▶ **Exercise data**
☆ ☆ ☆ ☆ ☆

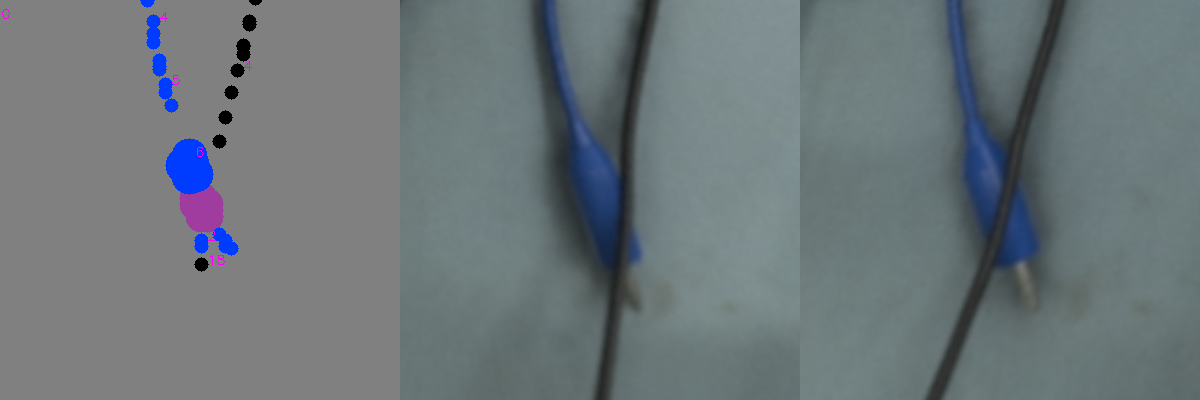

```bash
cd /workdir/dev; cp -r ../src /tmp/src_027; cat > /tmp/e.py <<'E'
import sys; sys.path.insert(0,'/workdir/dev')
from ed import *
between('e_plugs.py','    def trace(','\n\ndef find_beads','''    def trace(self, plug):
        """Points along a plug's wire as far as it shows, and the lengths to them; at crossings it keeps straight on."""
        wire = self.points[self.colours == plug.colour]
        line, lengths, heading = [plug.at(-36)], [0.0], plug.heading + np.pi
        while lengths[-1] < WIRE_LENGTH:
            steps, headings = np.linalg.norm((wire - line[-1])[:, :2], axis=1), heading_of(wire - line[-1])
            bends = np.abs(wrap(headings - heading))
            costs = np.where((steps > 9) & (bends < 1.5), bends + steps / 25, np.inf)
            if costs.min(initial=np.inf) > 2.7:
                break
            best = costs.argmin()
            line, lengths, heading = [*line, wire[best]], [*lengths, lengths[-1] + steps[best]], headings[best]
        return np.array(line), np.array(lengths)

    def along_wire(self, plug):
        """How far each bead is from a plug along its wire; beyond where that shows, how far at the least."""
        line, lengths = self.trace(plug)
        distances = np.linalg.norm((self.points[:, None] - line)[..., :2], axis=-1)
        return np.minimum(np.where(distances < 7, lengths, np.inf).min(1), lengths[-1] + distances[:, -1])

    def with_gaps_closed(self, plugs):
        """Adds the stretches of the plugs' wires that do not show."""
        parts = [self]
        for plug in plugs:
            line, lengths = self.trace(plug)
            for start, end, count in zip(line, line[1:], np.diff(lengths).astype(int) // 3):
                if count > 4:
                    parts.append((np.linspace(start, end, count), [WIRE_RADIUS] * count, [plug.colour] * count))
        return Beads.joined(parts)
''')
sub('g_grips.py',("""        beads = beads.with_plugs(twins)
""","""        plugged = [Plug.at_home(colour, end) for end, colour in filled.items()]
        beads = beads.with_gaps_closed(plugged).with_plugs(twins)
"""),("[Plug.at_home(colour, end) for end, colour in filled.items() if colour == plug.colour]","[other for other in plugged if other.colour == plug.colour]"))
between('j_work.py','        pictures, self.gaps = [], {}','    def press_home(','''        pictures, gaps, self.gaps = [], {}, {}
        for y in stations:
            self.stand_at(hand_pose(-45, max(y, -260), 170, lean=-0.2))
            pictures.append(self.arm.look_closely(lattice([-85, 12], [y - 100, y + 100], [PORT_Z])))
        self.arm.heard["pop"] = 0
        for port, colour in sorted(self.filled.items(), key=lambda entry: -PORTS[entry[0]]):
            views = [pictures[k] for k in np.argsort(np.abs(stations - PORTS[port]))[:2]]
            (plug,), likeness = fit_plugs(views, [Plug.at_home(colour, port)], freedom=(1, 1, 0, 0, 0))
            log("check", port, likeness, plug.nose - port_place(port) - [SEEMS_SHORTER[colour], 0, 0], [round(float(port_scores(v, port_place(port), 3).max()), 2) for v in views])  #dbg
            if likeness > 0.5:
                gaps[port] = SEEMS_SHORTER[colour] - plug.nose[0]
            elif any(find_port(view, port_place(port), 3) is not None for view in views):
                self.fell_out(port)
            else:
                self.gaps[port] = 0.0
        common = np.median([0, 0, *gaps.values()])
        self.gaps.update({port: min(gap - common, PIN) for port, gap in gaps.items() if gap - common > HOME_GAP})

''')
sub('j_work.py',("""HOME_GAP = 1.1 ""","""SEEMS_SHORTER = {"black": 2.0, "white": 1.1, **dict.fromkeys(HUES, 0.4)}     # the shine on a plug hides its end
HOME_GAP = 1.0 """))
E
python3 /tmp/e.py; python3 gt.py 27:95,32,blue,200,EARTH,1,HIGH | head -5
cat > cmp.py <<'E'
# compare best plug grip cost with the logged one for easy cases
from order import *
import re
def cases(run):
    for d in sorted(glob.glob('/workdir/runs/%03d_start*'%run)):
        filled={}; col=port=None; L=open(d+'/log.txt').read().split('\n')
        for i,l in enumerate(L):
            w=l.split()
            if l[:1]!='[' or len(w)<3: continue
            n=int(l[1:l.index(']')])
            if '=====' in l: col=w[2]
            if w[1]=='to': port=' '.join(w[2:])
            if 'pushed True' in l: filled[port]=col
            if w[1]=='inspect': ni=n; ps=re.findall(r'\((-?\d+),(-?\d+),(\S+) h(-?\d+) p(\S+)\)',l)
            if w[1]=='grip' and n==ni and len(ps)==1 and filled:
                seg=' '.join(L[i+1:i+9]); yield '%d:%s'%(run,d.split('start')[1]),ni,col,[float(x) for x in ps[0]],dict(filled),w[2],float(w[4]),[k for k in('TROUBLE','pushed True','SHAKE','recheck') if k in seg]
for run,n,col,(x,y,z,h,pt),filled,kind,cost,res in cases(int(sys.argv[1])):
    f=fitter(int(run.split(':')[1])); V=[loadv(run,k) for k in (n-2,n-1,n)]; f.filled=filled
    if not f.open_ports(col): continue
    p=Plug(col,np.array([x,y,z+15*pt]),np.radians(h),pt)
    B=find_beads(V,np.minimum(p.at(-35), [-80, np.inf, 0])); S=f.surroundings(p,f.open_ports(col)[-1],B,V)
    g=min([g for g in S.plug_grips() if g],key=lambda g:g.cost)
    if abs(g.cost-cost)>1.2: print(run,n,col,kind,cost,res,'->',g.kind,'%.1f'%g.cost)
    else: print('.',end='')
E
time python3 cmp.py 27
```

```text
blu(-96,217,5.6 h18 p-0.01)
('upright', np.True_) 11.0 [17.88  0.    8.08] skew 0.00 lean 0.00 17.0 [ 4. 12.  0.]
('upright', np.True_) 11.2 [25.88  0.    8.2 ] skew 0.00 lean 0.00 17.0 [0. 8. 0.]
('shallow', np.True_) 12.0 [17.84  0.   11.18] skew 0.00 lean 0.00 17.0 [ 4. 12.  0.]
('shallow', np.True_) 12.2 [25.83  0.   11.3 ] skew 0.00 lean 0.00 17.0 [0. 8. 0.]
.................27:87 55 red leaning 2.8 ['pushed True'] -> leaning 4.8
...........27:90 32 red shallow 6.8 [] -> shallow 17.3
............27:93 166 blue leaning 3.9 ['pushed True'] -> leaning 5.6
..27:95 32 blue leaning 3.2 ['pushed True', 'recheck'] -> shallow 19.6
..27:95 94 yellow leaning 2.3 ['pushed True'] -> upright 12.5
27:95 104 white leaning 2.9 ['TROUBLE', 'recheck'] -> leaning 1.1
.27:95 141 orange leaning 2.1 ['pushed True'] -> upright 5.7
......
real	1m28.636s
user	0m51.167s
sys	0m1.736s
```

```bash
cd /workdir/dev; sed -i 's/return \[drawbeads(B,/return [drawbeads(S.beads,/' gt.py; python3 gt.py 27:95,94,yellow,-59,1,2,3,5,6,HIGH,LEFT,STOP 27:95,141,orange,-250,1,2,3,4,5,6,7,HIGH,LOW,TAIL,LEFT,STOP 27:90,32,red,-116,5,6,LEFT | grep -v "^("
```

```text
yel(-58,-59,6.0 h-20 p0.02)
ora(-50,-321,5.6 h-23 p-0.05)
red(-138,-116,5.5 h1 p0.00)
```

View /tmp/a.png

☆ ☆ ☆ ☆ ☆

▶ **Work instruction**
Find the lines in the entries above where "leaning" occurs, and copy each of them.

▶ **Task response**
.................27:87 55 red leaning 2.8 ['pushed True'] -> leaning 4.8
............27:93 166 blue leaning 3.9 ['pushed True'] -> leaning 5.6
..27:95 32 blue leaning 3.2 ['pushed True', 'recheck'] -> shallow 19.6
..27:95 94 yellow leaning 2.3 ['pushed True'] -> upright 12.5
27:95 104 white leaning 2.9 ['TROUBLE', 'recheck'] -> leaning 1.1
.27:95 141 orange leaning 2.1 ['pushed True'] -> upright 5.7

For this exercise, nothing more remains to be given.